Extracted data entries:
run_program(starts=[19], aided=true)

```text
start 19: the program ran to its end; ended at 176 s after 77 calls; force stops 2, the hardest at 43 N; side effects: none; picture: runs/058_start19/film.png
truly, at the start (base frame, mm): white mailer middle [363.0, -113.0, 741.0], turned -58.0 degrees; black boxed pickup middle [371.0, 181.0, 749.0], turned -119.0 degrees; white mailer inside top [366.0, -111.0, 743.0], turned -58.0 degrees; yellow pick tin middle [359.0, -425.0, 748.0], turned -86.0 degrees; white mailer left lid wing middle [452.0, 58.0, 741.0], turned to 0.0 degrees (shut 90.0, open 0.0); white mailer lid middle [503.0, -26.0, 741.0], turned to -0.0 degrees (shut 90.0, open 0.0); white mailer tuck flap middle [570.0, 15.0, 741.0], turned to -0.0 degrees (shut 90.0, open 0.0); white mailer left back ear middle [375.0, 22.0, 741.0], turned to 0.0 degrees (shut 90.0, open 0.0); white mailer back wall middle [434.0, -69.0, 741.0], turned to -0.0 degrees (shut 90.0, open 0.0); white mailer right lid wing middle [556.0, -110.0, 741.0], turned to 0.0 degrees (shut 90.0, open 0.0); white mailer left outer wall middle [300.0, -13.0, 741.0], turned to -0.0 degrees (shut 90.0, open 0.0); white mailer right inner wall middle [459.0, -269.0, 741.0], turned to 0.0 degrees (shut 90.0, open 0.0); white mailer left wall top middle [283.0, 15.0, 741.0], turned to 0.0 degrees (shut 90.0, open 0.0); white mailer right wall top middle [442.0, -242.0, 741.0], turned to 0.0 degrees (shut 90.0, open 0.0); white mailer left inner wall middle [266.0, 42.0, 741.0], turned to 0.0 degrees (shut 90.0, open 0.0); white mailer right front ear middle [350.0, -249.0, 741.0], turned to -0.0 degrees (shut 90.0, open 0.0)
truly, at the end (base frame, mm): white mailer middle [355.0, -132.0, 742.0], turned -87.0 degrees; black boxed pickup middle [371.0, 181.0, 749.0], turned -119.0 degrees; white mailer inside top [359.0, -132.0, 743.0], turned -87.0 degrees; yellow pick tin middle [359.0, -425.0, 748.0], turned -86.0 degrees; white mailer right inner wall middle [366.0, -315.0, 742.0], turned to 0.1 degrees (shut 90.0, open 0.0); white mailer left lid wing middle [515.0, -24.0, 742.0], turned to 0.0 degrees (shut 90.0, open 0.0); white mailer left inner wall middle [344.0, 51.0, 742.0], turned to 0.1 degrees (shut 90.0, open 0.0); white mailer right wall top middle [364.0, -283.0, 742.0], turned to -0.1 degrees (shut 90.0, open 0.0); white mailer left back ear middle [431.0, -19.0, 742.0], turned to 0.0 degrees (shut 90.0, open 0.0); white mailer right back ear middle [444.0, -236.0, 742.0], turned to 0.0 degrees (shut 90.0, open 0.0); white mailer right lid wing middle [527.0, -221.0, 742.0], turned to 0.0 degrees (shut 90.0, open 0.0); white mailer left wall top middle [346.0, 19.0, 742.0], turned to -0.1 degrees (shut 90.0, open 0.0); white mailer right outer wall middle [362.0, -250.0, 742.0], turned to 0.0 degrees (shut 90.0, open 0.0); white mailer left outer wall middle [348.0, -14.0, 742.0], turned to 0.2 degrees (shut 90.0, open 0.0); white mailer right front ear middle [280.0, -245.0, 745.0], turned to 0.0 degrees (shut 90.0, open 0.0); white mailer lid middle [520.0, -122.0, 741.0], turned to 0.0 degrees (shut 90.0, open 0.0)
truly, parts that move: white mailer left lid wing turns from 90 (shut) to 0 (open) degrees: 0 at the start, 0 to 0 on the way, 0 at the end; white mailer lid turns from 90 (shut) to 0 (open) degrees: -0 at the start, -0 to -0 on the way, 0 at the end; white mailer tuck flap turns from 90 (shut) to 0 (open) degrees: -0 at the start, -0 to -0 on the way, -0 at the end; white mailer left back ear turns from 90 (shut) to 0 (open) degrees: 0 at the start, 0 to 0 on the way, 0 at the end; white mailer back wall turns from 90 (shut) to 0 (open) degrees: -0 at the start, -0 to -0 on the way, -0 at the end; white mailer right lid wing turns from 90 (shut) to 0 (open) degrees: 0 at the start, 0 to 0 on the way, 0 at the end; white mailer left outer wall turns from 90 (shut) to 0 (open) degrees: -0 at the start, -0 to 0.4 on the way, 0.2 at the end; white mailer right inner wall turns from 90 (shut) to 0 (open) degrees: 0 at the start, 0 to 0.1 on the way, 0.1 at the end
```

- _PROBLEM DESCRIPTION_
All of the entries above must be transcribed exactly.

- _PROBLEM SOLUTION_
run_program(starts=[19], aided=true)

```text
start 19: the program ran to its end; ended at 176 s after 77 calls; force stops 2, the hardest at 43 N; side effects: none; picture: runs/058_start19/film.png
truly, at the start (base frame, mm): white mailer middle [363.0, -113.0, 741.0], turned -58.0 degrees; black boxed pickup middle [371.0, 181.0, 749.0], turned -119.0 degrees; white mailer inside top [366.0, -111.0, 743.0], turned -58.0 degrees; yellow pick tin middle [359.0, -425.0, 748.0], turned -86.0 degrees; white mailer left lid wing middle [452.0, 58.0, 741.0], turned to 0.0 degrees (shut 90.0, open 0.0); white mailer lid middle [503.0, -26.0, 741.0], turned to -0.0 degrees (shut 90.0, open 0.0); white mailer tuck flap middle [570.0, 15.0, 741.0], turned to -0.0 degrees (shut 90.0, open 0.0); white mailer left back ear middle [375.0, 22.0, 741.0], turned to 0.0 degrees (shut 90.0, open 0.0); white mailer back wall middle [434.0, -69.0, 741.0], turned to -0.0 degrees (shut 90.0, open 0.0); white mailer right lid wing middle [556.0, -110.0, 741.0], turned to 0.0 degrees (shut 90.0, open 0.0); white mailer left outer wall middle [300.0, -13.0, 741.0], turned to -0.0 degrees (shut 90.0, open 0.0); white mailer right inner wall middle [459.0, -269.0, 741.0], turned to 0.0 degrees (shut 90.0, open 0.0); white mailer left wall top middle [283.0, 15.0, 741.0], turned to 0.0 degrees (shut 90.0, open 0.0); white mailer right wall top middle [442.0, -242.0, 741.0], turned to 0.0 degrees (shut 90.0, open 0.0); white mailer left inner wall middle [266.0, 42.0, 741.0], turned to 0.0 degrees (shut 90.0, open 0.0); white mailer right front ear middle [350.0, -249.0, 741.0], turned to -0.0 degrees (shut 90.0, open 0.0)
truly, at the end (base frame, mm): white mailer middle [355.0, -132.0, 742.0], turned -87.0 degrees; black boxed pickup middle [371.0, 181.0, 749.0], turned -119.0 degrees; white mailer inside top [359.0, -132.0, 743.0], turned -87.0 degrees; yellow pick tin middle [359.0, -425.0, 748.0], turned -86.0 degrees; white mailer right inner wall middle [366.0, -315.0, 742.0], turned to 0.1 degrees (shut 90.0, open 0.0); white mailer left lid wing middle [515.0, -24.0, 742.0], turned to 0.0 degrees (shut 90.0, open 0.0); white mailer left inner wall middle [344.0, 51.0, 742.0], turned to 0.1 degrees (shut 90.0, open 0.0); white mailer right wall top middle [364.0, -283.0, 742.0], turned to -0.1 degrees (shut 90.0, open 0.0); white mailer left back ear middle [431.0, -19.0, 742.0], turned to 0.0 degrees (shut 90.0, open 0.0); white mailer right back ear middle [444.0, -236.0, 742.0], turned to 0.0 degrees (shut 90.0, open 0.0); white mailer right lid wing middle [527.0, -221.0, 742.0], turned to 0.0 degrees (shut 90.0, open 0.0); white mailer left wall top middle [346.0, 19.0, 742.0], turned to -0.1 degrees (shut 90.0, open 0.0); white mailer right outer wall middle [362.0, -250.0, 742.0], turned to 0.0 degrees (shut 90.0, open 0.0); white mailer left outer wall middle [348.0, -14.0, 742.0], turned to 0.2 degrees (shut 90.0, open 0.0); white mailer right front ear middle [280.0, -245.0, 745.0], turned to 0.0 degrees (shut 90.0, open 0.0); white mailer lid middle [520.0, -122.0, 741.0], turned to 0.0 degrees (shut 90.0, open 0.0)
truly, parts that move: white mailer left lid wing turns from 90 (shut) to 0 (open) degrees: 0 at the start, 0 to 0 on the way, 0 at the end; white mailer lid turns from 90 (shut) to 0 (open) degrees: -0 at the start, -0 to -0 on the way, 0 at the end; white mailer tuck flap turns from 90 (shut) to 0 (open) degrees: -0 at the start, -0 to -0 on the way, -0 at the end; white mailer left back ear turns from 90 (shut) to 0 (open) degrees: 0 at the start, 0 to 0 on the way, 0 at the end; white mailer back wall turns from 90 (shut) to 0 (open) degrees: -0 at the start, -0 to -0 on the way, -0 at the end; white mailer right lid wing turns from 90 (shut) to 0 (open) degrees: 0 at the start, 0 to 0 on the way, 0 at the end; white mailer left outer wall turns from 90 (shut) to 0 (open) degrees: -0 at the start, -0 to 0.4 on the way, 0.2 at the end; white mailer right inner wall turns from 90 (shut) to 0 (open) degrees: 0 at the start, 0 to 0.1 on the way, 0.1 at the end
```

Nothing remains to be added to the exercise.